Multimodal_Visual_Knowledge_Assistant is a smart AI system that uses computer vision and natural language processing to understand images and generate meaningful text-based responses. By combining the power of CLIP and GPT-2, this project analyzes images across various domains—Medical, Fashion, Microscopy, and Nature—and produces relevant insights or creative descriptions.

OUTPUT Demo

Multimodal_Visual_Knowledge_Assistant Screenshot Multimodal_Visual_Knowledge_Assistant Screenshot


🚀 Features

  • 🔍 Image Classification using OpenAI’s CLIP model.
  • 🧠 Text Generation using GPT-2 for dynamic, context-aware language.
  • 📷 Visual display of images, predictions, and generated texts.
  • 🔄 Supports domain-specific prompts for deeper semantic relevance.
  • 💡 Easy to scale by adding new categories and label sets.

📁 Project Structure


⚙️ Tech Stack

Task Tool / Library
Multimodal Encoding CLIP (openai/clip-vit-base-patch32)
Language Generation GPT-2 (gpt2)
Deep Learning Framework PyTorch
Tokenization & Modeling Hugging Face Transformers
Image Display & Parsing Pillow, IPython.display

🧩 Use Case Categories

Category Example Labels Prompt for GPT-2
Medical MRI with tumor, Normal MRI, X-ray with fracture, CT scan "This image appears to be a medical scan.
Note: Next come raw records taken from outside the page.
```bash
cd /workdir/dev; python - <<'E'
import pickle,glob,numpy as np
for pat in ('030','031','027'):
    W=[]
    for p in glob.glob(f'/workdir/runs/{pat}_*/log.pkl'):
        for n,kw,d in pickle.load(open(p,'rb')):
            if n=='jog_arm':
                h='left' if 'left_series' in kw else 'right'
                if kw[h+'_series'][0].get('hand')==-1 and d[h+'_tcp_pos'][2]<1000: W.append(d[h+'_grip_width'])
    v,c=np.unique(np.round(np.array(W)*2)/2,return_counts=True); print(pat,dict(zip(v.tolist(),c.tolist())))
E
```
Based on the content, we can infer:"
Fashion Red dress, Man in suit, Runway fashion, Casual outfit "This image appears to be a fashion photo. Here's a marketing copy:"
Microscopy Cell structure, Bacteria culture, Virus, Tissue sample "This is a microscopy image. Scientifically, this could imply:"
Nature Mountain landscape, Forest, Beach, Ocean pollution "This is a natural scene. Here's a creative caption or fact:"

🧪 How It Works

  1. Load Models
    Load CLIP and GPT-2 from Hugging Face's model hub.

  2. Classify Image
    CLIP processes the image and predicts the most probable label from a set of predefined domain-specific labels.

  3. Generate Text
    GPT-2 generates a natural language output based on the predicted label and a domain-specific prompt.

  4. Display Results
    The notebook displays the original image, predicted label with confidence, and generated descriptive text.


📥 Installation

Make sure you have Python 3.8+ and install the required dependencies:

pip install torch torchvision
pip install transformers
pip install pillow

👨‍💻 Author

Tirthraj Bhalodiya
LinkedIn
GitHub

About

Multimodal_Visual_Knowledge_Assistant is a deep learning project that classifies images and generates contextual text using CLIP and GPT-2. It supports domains like Medical, Fashion, Microscopy, and Nature to provide smart visual-textual insights.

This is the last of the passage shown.